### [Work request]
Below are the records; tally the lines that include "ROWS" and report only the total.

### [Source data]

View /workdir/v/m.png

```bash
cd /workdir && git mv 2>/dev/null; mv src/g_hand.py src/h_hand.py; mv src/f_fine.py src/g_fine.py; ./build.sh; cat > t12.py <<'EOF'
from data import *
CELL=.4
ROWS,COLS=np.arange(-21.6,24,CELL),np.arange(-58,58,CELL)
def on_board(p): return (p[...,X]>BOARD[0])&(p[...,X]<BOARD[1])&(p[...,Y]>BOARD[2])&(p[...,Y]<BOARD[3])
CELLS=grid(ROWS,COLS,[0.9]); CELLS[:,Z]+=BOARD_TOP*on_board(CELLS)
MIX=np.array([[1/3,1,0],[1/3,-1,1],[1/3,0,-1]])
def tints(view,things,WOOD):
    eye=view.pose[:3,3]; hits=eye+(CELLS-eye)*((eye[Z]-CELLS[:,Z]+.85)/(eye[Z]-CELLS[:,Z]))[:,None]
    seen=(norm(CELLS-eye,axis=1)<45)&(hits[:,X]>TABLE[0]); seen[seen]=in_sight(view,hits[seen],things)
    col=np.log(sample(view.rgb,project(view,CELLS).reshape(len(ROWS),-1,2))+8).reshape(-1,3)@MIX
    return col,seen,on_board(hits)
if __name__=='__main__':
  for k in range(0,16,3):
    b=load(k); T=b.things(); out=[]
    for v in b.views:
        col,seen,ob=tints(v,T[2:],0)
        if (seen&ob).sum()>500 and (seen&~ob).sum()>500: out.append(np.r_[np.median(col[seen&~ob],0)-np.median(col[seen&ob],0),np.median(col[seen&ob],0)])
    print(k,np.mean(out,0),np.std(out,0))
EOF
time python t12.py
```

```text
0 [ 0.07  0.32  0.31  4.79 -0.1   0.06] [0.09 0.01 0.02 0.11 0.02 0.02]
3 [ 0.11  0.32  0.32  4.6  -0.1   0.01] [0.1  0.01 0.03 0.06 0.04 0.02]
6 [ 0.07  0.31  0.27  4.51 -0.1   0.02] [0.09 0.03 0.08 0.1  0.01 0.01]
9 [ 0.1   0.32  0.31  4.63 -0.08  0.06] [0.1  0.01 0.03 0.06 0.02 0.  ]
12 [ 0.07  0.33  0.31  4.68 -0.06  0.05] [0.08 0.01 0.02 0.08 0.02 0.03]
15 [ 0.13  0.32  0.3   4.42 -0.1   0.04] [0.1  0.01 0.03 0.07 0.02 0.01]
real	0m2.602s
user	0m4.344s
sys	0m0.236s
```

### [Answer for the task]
3